JAVASATU.COM- Pemerintah Kota Kediri memberangkatkan 200 pemudik dalam program Balik Gratis Kota Kediri 2026 menuju Jakarta dan Surabaya. Pemberangkatan dilakukan langsung oleh Wakil Wali Kota Kediri Qowimuddin di Terminal Tamanan, Selasa (24/3/2026), dengan empat armada bus yang terdiri dari tiga bus tujuan Jakarta dan satu bus tujuan Surabaya.

Program ini menjadi solusi arus balik Lebaran 1447 Hijriah dengan menyediakan transportasi aman dan gratis bagi masyarakat, sekaligus menekan kepadatan kendaraan pribadi di jalan.
“Dalam Balik Gratis ini juga disediakan cek kesehatan. Hal ini guna memastikan perjalanan hingga ke kota tujuan nanti aman,” ujar Qowimuddin.
Ia menegaskan, program ini merupakan bentuk komitmen pemerintah dalam memberikan pelayanan terbaik kepada masyarakat, khususnya dalam mendukung kelancaran arus balik. Selain fasilitas transportasi, peserta juga mendapatkan layanan cek kesehatan hasil kolaborasi Dinas Perhubungan dan Dinas Kesehatan.
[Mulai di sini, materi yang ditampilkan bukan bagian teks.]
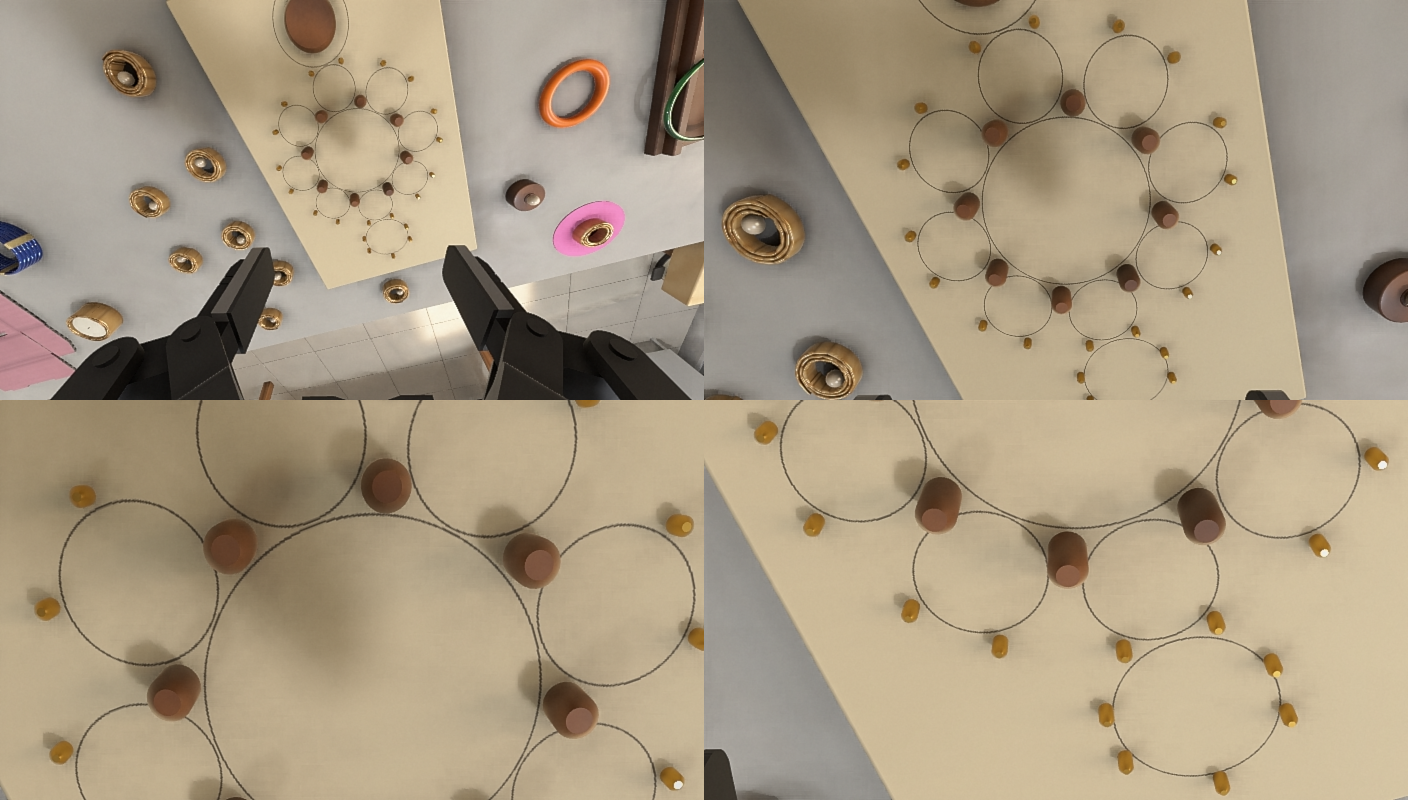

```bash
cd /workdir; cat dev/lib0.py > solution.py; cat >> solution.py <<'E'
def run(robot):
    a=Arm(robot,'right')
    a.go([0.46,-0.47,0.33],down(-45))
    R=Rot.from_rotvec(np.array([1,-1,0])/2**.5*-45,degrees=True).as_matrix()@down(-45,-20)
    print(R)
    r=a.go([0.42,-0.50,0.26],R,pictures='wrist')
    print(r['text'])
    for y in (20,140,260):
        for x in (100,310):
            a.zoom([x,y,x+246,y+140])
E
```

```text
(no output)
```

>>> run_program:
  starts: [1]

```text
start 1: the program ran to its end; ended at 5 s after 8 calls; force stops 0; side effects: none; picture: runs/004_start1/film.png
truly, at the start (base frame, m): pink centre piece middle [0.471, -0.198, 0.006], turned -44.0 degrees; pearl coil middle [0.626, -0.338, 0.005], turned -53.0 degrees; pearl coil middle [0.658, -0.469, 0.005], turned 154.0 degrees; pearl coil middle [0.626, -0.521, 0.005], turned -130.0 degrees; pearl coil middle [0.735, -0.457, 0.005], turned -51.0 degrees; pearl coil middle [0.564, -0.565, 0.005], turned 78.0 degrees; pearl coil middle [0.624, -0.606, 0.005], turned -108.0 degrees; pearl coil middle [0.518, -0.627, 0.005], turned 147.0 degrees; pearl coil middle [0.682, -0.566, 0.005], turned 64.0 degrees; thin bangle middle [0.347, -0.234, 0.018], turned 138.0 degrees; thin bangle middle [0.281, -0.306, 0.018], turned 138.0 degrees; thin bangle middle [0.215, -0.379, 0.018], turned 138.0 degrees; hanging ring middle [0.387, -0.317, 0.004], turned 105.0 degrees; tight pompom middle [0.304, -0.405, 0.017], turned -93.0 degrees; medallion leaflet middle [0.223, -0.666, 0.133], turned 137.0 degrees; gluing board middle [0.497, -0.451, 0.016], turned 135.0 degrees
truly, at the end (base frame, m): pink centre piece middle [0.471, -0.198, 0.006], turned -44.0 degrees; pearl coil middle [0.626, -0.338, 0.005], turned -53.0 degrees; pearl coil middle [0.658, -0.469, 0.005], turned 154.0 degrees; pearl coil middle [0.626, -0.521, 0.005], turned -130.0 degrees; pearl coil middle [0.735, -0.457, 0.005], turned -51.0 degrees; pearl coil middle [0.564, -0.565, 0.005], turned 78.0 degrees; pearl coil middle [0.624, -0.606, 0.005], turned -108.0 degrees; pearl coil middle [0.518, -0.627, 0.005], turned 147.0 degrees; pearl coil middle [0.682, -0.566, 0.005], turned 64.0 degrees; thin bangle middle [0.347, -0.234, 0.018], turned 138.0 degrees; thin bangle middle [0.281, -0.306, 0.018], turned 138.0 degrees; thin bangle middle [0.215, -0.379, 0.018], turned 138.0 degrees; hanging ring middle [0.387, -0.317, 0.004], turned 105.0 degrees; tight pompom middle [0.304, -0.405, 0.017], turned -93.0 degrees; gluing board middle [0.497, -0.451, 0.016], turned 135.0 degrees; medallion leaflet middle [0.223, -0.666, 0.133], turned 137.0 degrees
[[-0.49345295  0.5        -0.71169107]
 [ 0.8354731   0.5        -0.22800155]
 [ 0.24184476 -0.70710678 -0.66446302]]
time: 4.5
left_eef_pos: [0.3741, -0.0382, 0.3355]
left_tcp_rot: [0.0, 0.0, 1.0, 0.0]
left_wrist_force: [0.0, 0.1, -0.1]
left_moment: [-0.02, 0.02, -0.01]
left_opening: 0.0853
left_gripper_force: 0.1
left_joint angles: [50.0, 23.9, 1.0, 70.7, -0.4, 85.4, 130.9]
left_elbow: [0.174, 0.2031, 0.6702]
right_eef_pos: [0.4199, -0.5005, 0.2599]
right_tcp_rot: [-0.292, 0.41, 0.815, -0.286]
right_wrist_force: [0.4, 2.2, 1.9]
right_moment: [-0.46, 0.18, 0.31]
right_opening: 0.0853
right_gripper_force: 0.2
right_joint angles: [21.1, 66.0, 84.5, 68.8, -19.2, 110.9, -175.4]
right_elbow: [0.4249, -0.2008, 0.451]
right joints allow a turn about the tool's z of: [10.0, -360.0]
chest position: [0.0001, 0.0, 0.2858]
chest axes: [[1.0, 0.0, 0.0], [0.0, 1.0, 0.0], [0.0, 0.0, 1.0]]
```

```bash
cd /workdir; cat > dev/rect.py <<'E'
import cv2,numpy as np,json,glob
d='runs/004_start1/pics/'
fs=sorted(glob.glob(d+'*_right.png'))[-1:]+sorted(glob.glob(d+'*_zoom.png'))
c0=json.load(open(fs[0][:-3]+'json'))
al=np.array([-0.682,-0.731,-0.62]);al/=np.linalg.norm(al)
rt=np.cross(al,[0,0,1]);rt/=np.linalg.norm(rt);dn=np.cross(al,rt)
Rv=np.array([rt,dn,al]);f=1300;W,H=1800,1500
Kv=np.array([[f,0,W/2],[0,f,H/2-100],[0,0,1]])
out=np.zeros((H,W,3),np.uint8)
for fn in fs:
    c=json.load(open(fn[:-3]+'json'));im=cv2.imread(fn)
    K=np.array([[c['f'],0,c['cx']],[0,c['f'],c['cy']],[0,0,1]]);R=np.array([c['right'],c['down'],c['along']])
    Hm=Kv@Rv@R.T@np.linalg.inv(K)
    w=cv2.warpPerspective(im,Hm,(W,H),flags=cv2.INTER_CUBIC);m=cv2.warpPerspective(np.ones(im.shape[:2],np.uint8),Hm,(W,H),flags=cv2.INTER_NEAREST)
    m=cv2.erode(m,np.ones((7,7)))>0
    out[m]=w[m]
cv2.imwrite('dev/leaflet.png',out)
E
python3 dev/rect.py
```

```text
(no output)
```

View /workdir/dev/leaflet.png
“Setelah Lebaran biasanya kita menikmati banyak hidangan. Tidak ada yang salah, tetapi kesehatan tetap harus dijaga. Cek kesehatan ini memastikan tekanan darah aman dan kondisi tubuh siap, supaya berangkatnya tenang, sampainya pun nyaman,” ungkapnya.
Gus Qowim juga berpesan kepada para pemudik agar menjaga nama baik Kota Kediri saat kembali ke perantauan. Ia menyebut para peserta sebagai duta daerah yang membawa nilai-nilai positif seperti keramahan dan semangat gotong royong.
“Kami terus berbenah, mulai dari infrastruktur hingga pelayanan publik. Harapannya, saat panjenengan pulang nanti, Kota Kediri sudah semakin maju dan membanggakan,” tegasnya.
Salah satu peserta, Isnan Munawar, mengaku sangat terbantu dengan program ini, terutama bagi keluarganya yang melakukan perjalanan bersama.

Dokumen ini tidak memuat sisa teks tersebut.